Dear all
As some of you know, I had been giving care to my mother across two continents and as I had done in May 2009, I came to India to relieve the private nurse I had engaged in the assisted living facility here on the west coast in India. I had arrived on Dec 2009, had been spending lots of time with her, but had actually started to stand in for the nurse from 10th Jan 2010.
Mum always had a way of sensing my presence, and as has happened before, she seemed very agitated. Having lost her speech, all that she could do was grunt loudly and agitatedly . What i could gather was her hallucinations had intensified as she would break out into a sweat. All the objects on the ceiling such as lights and fans had become objects of terror. None of the drugs seemed to help. Her mouth was constantly open which also caused the accummulation of phlegm which we would take out by inserting a finger wrapped in a cold kerchief.

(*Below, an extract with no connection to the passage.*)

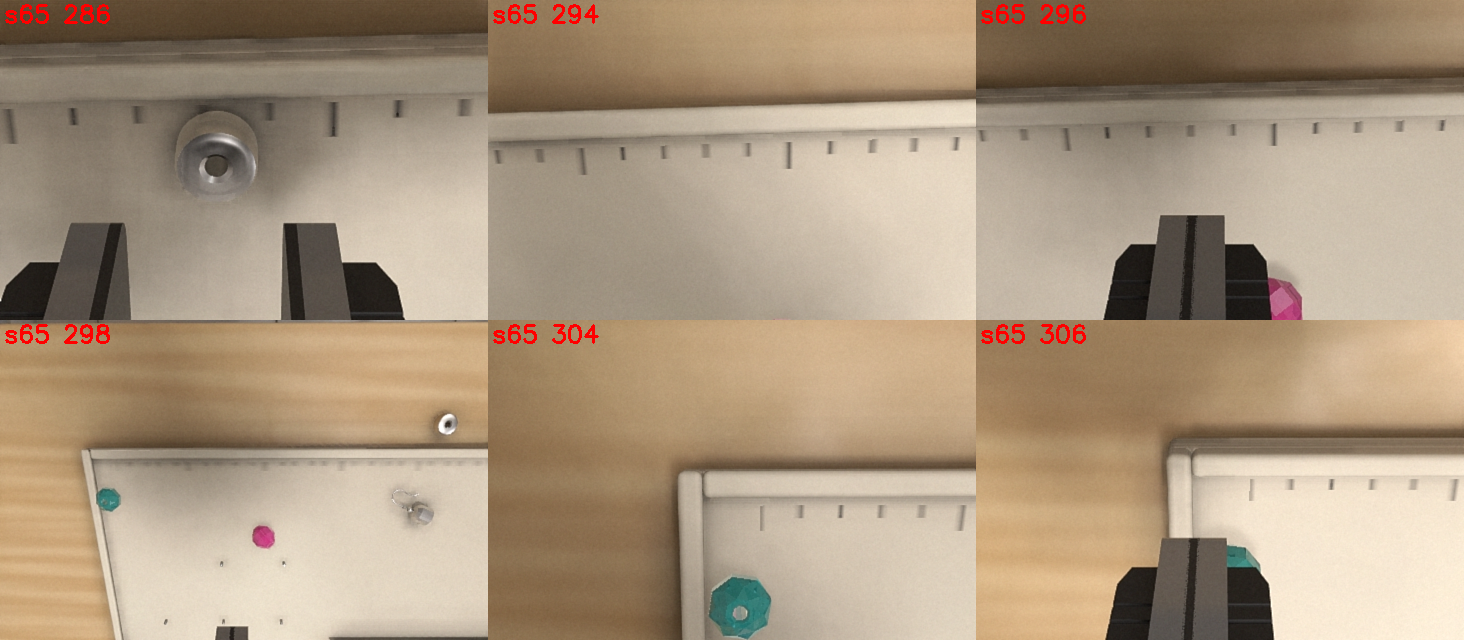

I had a hard time feeding her or getting her to drink something on the 10th though she slept soundly during the night. On the morning of the 11th, she seemed calm as I changed her, gave her a sponge bath, I massaged her back and her feet with oil , and helped her lie on her side when all the phlegm came out by itself. Later, after cleaning her, i gave her tiny spoonfuls of milk which she swallowed but she would not or could not eat much.
The anxious grunting began again . All the while, that is the whole morning, I stayed by her bedside, hugging her, consoling her, giving her reassurances, cooing into her ear but she seemed more agitated.
Out of sheer desperation, I sent out a very intense and heartfelt prayer and around 12 noon, she cooled down some and then as I was giving her another round of health drink in tiny spoonfuls, she coughed severely and with all her strength vomitted and even as I wiped it all while still cradling her head and neck in my arms, her neck went limp: I shook her uttering "ama, ama "when she opened her eyes to look at me for a second or so and then she was gone right there in my arms. The nurse on duty at the assisted living facility confirmed that there was no heartbeat, pulse or light reflex in the eye. To be on the safer side, we took her by ambulance to the local doctor who confirmed that my mother had died (between 1245 and 1300 hours Indian time).
The greatest gift was that she died when I was in India, right there in my arms, as if she had waited all along when I would be "serving" her personally and when I was by her bedside.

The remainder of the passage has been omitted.